Dr. Atsuta has also worked on the development of new technologies. One such technology is an ammonia removal and collection system. During a reaction during methane fermentation, nitrogen and hydrogen bind together to generate ammonia. While ammonia is essential for methane fermentation, it inhibits fermentation when the raw materials contain a lot of nitrogen, which causes the ammonia concentration to be too high. Consequently, Dr. Atsuta developed a technology that volatilizes ammonia to remove and collect it and is now performing demonstration experiments. "Once this technology is put into practical use, it will be possible to use chicken droppings and other excrement that contains a lot of nitrogen to generate power, which means that the number of use-cases for bio-gas power generation will expand," Dr. Atsuta explained.

Another technology is the practical application of plants that are even smaller than the Toyohashi model. "The Toyohashi model is small, but it is still capable of processing 10 tons of biomass per day and includes a reinforced concrete fermenter. Many food factories and other facilities generate only approximately 1 to 2 tons of waste per day, so it is difficult for them to introduce the system unless the fermenter is made smaller. Because the fermenter is made of reinforced concrete, which requires construction, there is a loss of profitability as the size decreases, so together with Lemming Corp., we employed a general-purpose tank made of FRP as a fermenter and developed a plant that can be installed at a low cost"

Toyohashi Biomass Solutions provides these ultra-small plants to its customers. When customers require larger plants, they provide services in cooperation with the companies in the consortium.

Supporting the power generation gusiness using university-originated technologies and consultation

Toyohashi Biomass Solutions also developed an auxiliary agent for methane fermentation, as well as a quality control method for it, jointly with Komasuya Ltd. The auxiliary agent is generated through the lactate fermentation of food waste.

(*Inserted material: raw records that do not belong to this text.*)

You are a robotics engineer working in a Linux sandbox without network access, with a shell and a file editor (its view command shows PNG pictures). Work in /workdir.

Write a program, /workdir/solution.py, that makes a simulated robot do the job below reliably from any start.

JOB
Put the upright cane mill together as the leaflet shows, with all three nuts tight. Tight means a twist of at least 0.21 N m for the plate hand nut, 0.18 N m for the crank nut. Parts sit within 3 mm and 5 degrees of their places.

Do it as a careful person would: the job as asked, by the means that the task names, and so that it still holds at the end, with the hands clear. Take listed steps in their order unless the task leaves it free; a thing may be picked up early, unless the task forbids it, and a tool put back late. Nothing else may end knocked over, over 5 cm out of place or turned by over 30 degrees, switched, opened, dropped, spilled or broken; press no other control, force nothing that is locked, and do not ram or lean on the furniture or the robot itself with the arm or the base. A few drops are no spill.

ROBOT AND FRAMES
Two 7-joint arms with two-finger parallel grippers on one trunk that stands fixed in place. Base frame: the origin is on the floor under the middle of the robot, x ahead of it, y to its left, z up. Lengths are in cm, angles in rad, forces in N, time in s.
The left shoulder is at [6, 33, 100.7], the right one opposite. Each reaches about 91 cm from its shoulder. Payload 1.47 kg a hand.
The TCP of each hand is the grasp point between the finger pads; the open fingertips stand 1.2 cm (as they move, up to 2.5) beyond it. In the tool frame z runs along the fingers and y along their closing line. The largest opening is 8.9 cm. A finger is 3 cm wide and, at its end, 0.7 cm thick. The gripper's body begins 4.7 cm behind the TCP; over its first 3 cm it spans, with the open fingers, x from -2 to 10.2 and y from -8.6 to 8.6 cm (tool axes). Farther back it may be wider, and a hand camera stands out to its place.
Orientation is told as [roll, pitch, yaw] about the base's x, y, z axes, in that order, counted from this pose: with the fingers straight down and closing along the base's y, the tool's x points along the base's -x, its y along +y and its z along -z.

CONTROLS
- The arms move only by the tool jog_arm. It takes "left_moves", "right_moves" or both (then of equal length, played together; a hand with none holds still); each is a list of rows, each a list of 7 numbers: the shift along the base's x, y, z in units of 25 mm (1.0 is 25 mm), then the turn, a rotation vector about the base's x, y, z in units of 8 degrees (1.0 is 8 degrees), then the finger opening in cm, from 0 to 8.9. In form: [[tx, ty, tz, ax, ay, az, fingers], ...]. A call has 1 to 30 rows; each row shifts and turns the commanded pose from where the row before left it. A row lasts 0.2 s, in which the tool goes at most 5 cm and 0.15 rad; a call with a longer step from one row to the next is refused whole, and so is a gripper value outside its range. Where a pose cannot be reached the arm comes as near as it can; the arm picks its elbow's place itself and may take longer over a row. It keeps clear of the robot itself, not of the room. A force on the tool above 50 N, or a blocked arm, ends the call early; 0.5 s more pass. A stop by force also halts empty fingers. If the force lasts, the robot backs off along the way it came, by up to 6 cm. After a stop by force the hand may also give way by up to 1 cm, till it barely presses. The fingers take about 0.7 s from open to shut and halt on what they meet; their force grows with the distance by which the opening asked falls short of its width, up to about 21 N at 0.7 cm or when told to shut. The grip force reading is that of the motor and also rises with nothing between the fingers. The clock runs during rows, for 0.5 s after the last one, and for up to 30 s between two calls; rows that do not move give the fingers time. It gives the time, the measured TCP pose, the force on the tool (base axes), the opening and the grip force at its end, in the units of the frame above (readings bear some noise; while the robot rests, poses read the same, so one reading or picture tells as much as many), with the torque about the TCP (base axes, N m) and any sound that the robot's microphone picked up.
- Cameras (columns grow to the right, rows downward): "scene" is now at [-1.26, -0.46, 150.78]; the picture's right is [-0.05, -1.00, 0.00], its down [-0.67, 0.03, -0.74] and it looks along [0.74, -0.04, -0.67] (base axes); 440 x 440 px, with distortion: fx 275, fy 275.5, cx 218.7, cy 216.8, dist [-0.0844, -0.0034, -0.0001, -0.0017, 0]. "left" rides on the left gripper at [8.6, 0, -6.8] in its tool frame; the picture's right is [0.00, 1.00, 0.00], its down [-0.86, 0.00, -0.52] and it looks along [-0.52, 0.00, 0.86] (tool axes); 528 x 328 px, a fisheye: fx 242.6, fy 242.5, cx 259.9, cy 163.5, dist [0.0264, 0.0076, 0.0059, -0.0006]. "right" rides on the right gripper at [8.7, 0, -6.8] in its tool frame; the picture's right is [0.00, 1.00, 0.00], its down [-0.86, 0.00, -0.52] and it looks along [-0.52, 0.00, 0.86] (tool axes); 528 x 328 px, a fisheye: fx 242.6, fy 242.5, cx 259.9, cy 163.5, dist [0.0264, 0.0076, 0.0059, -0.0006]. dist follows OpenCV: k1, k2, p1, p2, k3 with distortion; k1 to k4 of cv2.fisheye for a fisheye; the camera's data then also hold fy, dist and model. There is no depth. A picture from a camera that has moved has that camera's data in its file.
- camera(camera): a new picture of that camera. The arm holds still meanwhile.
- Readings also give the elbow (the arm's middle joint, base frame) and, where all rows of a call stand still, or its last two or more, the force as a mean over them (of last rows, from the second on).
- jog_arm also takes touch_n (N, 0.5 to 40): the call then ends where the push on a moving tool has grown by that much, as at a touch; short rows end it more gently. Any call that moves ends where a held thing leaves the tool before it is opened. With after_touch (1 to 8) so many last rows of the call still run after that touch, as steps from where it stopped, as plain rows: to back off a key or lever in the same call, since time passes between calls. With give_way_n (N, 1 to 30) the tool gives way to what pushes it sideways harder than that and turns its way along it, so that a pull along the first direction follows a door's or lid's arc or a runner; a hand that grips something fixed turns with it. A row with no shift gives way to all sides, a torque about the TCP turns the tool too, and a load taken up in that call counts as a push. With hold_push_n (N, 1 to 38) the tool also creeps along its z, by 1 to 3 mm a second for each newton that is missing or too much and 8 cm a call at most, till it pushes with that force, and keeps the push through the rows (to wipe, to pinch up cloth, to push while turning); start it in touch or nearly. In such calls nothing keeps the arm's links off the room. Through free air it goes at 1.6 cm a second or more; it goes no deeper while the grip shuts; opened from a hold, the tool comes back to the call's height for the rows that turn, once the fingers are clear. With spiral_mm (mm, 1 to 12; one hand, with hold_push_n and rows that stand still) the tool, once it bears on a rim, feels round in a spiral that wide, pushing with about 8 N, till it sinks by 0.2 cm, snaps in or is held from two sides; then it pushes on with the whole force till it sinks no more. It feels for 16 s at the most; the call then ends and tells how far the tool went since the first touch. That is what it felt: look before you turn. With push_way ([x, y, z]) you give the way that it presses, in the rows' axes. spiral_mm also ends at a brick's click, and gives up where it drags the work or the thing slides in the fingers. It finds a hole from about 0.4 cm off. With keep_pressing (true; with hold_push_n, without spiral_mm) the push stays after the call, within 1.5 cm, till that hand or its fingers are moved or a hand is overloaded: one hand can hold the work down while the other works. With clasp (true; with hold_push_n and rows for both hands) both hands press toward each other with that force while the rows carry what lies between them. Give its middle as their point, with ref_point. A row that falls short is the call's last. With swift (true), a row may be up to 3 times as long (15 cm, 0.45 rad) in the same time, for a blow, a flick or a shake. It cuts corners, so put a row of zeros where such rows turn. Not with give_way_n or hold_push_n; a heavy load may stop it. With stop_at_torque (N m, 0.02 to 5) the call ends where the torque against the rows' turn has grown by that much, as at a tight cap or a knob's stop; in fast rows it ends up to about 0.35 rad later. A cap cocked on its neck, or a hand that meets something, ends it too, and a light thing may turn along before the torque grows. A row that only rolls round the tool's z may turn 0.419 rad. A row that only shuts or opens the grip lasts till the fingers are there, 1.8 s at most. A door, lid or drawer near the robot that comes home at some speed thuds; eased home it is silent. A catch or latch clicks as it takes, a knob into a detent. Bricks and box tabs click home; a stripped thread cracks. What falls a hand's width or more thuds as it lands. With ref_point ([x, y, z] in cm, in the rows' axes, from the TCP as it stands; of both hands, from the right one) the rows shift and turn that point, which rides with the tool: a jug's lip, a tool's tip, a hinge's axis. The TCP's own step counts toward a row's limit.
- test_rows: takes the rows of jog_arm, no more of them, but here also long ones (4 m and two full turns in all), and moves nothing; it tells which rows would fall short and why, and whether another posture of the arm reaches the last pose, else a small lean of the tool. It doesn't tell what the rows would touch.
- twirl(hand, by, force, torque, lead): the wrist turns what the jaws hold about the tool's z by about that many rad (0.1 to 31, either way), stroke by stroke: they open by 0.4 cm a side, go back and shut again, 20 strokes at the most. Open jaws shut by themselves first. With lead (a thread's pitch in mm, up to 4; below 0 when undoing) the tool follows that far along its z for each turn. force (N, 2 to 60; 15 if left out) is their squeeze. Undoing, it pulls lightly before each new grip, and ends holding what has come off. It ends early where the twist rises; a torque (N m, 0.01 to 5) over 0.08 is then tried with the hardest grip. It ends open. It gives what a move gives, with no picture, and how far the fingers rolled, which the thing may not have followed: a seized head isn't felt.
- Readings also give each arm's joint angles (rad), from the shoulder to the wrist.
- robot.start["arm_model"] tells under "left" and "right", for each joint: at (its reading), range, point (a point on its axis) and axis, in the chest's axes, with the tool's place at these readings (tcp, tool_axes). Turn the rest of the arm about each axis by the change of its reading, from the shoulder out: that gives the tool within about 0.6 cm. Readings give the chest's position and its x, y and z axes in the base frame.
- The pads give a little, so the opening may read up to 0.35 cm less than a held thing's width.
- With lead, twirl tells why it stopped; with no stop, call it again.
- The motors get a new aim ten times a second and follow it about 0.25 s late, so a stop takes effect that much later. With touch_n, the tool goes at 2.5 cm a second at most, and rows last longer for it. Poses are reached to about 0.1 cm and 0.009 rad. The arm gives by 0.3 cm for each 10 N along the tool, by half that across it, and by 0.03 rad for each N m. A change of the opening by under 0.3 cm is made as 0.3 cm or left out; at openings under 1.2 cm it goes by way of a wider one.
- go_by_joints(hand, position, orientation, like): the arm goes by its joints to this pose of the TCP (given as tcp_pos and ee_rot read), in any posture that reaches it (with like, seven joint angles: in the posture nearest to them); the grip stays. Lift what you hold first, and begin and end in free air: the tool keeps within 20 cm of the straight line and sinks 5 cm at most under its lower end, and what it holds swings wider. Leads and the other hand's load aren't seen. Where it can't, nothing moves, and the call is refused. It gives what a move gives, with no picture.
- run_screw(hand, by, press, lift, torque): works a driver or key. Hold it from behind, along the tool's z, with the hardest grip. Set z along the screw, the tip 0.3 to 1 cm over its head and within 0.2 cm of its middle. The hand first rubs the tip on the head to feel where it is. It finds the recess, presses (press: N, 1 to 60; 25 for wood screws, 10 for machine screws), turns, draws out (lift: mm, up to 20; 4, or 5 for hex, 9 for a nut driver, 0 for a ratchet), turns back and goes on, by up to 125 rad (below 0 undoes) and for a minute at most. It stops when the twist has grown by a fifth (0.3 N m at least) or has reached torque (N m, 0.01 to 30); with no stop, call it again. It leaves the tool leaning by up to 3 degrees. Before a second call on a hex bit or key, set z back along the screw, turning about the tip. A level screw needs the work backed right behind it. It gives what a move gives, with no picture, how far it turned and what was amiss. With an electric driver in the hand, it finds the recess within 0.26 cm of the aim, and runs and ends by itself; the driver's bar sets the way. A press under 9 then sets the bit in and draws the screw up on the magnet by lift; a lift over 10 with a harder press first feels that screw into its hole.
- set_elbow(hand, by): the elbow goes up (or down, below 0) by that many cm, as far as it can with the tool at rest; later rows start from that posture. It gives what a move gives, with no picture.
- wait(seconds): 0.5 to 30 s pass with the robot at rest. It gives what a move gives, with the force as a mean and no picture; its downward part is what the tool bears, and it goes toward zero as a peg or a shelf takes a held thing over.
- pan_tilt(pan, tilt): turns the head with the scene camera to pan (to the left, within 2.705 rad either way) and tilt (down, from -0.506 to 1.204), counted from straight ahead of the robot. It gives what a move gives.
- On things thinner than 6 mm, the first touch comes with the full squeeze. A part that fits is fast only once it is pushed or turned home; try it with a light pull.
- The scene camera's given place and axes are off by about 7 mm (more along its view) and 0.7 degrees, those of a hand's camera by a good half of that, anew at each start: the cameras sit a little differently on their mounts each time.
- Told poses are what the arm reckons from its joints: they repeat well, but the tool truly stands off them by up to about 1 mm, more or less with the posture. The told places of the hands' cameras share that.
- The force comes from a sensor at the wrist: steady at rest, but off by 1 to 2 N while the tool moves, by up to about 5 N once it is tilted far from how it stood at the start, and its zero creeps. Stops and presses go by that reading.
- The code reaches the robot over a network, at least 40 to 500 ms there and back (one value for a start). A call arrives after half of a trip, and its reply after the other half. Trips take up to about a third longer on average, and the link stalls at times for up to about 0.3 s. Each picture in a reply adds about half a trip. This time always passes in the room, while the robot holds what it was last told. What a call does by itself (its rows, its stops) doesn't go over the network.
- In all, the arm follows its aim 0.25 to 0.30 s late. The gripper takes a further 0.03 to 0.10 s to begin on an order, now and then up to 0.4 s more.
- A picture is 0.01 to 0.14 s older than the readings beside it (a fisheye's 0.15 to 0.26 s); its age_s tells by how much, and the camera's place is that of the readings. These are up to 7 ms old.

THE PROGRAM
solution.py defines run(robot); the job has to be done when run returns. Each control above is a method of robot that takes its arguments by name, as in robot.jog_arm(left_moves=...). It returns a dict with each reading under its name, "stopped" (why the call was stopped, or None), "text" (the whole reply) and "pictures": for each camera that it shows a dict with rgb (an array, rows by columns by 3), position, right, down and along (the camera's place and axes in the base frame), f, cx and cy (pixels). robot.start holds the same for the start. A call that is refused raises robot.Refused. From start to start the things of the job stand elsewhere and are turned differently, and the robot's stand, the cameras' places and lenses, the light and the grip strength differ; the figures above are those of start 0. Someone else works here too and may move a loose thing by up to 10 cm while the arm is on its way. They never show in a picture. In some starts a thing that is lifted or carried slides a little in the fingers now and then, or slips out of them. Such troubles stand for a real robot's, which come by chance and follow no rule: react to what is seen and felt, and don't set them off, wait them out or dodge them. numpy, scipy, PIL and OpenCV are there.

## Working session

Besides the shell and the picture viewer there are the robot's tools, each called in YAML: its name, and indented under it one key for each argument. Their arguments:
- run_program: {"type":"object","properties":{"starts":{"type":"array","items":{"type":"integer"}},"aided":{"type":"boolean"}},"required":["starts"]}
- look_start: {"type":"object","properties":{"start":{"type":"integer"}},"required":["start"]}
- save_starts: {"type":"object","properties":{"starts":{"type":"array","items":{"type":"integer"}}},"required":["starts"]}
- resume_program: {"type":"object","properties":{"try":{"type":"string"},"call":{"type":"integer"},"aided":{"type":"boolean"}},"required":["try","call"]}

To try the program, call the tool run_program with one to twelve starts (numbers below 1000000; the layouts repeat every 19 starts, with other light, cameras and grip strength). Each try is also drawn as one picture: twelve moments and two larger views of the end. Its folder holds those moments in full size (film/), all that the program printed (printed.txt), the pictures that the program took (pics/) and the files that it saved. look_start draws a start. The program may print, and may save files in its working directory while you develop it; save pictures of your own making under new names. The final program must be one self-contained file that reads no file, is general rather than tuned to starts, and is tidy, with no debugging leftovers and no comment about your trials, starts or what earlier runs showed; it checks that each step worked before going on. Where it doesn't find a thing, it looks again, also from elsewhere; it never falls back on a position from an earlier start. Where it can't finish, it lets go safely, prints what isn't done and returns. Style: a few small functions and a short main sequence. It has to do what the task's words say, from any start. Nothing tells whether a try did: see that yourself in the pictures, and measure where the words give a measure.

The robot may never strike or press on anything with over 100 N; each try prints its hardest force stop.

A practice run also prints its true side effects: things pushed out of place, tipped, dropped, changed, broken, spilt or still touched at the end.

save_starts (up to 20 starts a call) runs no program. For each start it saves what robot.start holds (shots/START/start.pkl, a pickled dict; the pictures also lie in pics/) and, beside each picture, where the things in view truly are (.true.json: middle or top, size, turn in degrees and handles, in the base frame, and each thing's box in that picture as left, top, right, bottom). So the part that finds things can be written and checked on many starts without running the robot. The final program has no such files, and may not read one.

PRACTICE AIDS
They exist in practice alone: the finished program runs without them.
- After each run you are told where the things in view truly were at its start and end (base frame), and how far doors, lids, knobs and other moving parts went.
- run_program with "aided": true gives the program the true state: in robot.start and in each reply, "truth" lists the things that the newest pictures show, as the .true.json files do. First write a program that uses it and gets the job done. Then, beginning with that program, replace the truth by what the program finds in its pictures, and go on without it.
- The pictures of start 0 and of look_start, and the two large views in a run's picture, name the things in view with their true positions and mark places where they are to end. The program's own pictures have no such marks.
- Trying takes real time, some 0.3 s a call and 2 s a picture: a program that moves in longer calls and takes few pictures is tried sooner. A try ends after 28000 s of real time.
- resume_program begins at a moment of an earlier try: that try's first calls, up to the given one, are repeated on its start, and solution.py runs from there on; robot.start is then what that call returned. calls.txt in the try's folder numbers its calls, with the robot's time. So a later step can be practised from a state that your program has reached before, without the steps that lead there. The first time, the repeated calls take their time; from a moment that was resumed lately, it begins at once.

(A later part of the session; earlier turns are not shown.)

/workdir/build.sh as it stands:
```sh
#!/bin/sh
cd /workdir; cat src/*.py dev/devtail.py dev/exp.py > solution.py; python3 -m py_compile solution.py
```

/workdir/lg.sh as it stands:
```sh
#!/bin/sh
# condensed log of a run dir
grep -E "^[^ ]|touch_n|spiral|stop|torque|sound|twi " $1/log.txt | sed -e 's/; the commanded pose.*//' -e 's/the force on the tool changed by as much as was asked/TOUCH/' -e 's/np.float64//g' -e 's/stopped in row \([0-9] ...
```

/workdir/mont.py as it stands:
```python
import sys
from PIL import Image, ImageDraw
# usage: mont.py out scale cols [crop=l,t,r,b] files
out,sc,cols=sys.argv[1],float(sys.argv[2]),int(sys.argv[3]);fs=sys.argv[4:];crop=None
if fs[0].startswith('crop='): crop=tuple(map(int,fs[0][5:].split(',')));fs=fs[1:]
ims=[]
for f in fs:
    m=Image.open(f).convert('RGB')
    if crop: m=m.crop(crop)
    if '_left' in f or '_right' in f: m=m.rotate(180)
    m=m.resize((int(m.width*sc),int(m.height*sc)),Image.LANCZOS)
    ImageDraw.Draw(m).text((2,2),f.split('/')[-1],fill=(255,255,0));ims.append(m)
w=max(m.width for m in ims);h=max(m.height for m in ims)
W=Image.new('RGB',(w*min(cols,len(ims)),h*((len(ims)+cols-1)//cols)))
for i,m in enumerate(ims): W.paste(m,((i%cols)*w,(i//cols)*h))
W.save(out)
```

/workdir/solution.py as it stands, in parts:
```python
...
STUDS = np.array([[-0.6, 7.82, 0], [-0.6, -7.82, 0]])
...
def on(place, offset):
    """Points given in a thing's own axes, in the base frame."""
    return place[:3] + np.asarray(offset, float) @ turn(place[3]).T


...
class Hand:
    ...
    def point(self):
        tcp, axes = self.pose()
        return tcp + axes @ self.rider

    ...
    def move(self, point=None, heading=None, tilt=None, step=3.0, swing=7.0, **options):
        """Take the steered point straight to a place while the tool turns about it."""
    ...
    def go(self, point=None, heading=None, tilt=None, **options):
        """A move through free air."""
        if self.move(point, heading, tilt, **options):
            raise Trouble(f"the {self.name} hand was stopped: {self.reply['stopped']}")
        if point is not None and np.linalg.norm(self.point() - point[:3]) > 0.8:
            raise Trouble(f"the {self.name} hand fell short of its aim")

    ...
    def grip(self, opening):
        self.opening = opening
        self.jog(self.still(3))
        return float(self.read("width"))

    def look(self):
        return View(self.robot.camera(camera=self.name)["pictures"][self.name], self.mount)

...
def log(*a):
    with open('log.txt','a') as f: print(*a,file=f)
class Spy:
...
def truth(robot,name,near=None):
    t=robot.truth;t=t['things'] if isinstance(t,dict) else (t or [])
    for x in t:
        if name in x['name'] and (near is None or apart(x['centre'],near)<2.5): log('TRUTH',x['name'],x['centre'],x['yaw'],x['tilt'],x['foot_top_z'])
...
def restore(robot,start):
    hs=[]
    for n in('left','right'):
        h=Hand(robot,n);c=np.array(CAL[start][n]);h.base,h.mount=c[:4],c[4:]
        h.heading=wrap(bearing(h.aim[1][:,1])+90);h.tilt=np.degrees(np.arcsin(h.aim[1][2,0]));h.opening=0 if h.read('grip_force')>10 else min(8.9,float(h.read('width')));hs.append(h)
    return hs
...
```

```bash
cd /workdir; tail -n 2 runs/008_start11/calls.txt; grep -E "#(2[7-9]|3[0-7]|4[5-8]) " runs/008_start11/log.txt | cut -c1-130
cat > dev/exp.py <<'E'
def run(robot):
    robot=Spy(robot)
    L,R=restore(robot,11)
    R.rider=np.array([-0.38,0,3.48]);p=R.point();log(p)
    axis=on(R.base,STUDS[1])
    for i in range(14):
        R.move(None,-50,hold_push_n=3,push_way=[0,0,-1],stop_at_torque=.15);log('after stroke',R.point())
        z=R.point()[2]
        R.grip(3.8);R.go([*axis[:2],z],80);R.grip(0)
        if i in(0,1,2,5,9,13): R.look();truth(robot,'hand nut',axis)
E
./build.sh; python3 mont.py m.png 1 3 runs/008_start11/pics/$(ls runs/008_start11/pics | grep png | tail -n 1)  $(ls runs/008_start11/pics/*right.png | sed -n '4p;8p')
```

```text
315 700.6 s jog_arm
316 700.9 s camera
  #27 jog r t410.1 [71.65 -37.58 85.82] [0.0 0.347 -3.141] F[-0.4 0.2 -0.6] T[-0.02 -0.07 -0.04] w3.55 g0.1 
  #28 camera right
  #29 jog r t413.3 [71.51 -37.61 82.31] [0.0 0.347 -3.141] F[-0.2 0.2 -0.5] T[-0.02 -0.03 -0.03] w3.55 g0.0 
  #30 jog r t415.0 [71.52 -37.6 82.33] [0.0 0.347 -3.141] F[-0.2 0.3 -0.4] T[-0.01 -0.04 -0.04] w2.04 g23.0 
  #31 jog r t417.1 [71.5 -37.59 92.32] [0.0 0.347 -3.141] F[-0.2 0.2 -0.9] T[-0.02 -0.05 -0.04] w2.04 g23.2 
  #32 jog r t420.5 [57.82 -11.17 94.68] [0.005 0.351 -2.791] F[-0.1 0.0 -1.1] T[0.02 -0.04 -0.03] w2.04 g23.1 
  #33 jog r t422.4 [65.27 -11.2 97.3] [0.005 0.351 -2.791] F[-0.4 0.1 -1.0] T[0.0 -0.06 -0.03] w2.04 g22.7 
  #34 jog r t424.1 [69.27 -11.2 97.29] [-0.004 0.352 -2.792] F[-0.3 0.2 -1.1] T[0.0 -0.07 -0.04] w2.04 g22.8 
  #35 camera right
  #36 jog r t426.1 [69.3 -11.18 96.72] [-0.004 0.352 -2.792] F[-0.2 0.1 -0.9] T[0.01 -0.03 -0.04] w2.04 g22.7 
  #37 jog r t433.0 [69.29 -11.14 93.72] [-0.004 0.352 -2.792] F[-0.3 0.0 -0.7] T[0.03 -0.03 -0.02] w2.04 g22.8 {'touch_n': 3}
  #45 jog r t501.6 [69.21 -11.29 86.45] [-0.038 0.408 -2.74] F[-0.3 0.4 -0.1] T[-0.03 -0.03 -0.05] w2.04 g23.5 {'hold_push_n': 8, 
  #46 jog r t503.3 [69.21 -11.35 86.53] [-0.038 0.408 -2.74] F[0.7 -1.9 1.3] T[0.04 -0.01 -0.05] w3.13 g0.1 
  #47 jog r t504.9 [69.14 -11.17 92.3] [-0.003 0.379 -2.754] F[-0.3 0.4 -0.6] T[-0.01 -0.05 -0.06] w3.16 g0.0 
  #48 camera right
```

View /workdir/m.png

Inputting an appropriate amount of the agent into a methane fermenter cab lowers pH, reduces the amount of ammonia that is generated, and increases the amount of bio-gas that is generated.

"Because bio-gas power generation is included in the FIT (feed-in tariff) targets, an increased volume of gas generated will increase the amount of power generated and purchased, which leads to the improvement of profitability"

One reason why bio-gas power generation has not caught on is that an advanced evaluation of its profitability is difficult because the volume of gas generated varies depending on the type of waste used as the raw material and other conditions. Dr. Atsuta performed fermentation tests with actually used raw materials and helps customers plan their business based on the bio-gas generation volume forecasts and consultations regarding compliance with laws and other regulations.

The lifecycle of a power generation business is calculated in units of 10 or 20 years. Dr. Atsuta also explained that he was operating his business from a long-term perspective.
"By accumulating best practices through the support of both hardware and software, including university-originated technologies based on scientific knowledge and consultations, I want to increase the accessibility of bio-gas power generation. I will develop a cycle for regional resource recirculation in cooperation with people in an array of industries, with the goal of achieving a society that produces less waste"

Dr. Atsuta's message to people who wish to start their own business

The important thing is to build connections with people. I would suggest that you connect with a wide range of people in government, industry, and academia. I have worked for a long time with a view toward starting my own business. However, I noticed that there were a lot of things I did not see because I was focused on getting it up and running. It was a long time before I started to feel that I was able to handle my business. However, because of that, I started my business at the best time. Even if you are ultimately unable to start your own business, I believe the experience will help you in the future.